Use of Time-Resolved Flow Cytometry to Detect Metabolic Shifts in Cancer Cells

Flow cytometry is the process of passing cells individually through the path of a laser beam with the use of a fluidic stream that carries the cell suspension. With laser excitation, molecules that are labeled on the surface or interior of the cell will fluoresce. The fluorescence is detected and in turn used to make interpretations about cellular properties including phenotype, genotype, morphology, and other features. In this research we collect light scatter, fluorescence, and a parameter that is not found on conventional flow cytometers--the fluorescence lifetime. The lifetime is important because it is related to the time it takes for excited molecules to decay, which is affected by the cellular microenvironment. We use a specialty flow cytometer to measure this value (~ 1 – 20 nanoseconds). This research is focused on designing and optimizing the cytometry instrumentation needed for making fluorescence lifetime measurements.
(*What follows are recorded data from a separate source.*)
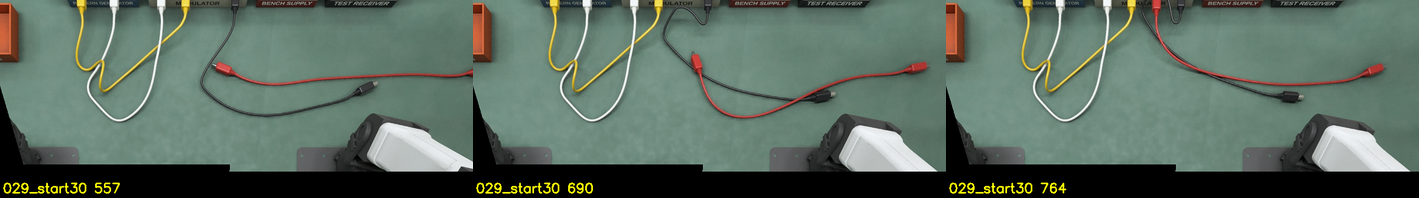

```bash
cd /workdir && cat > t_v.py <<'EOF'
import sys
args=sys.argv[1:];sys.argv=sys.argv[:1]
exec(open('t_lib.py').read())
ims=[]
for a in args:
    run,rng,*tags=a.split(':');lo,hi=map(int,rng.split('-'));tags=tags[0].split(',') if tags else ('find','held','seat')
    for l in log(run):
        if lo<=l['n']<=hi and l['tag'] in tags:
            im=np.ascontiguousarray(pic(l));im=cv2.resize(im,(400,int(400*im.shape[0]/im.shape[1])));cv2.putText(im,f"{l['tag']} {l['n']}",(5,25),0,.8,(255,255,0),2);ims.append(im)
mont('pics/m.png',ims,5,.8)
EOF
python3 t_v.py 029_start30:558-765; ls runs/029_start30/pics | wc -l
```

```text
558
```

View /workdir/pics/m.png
To test our system, we culture immortalized cancer cells and measure endogenous fluorescence from the excitation of naturally occurring intracellular molecules. The results we obtain are values of fluorescence lifetimes that shift depending on the cellular metabolism and that change depending on the cell type and metabolic pathway taken by the cancer cell. Our overall goal is to build a tool that will measure fluorescence from the naturally occurring species in the cell (e.g. the NADH metabolite) and look for alterations in the lifetime to identify metabolic shifts in a less invasive manner. At the same time, how the metabolic pathways change once that cancer cells are treated with a drug. And determine which the best treatment to that cancer cell is.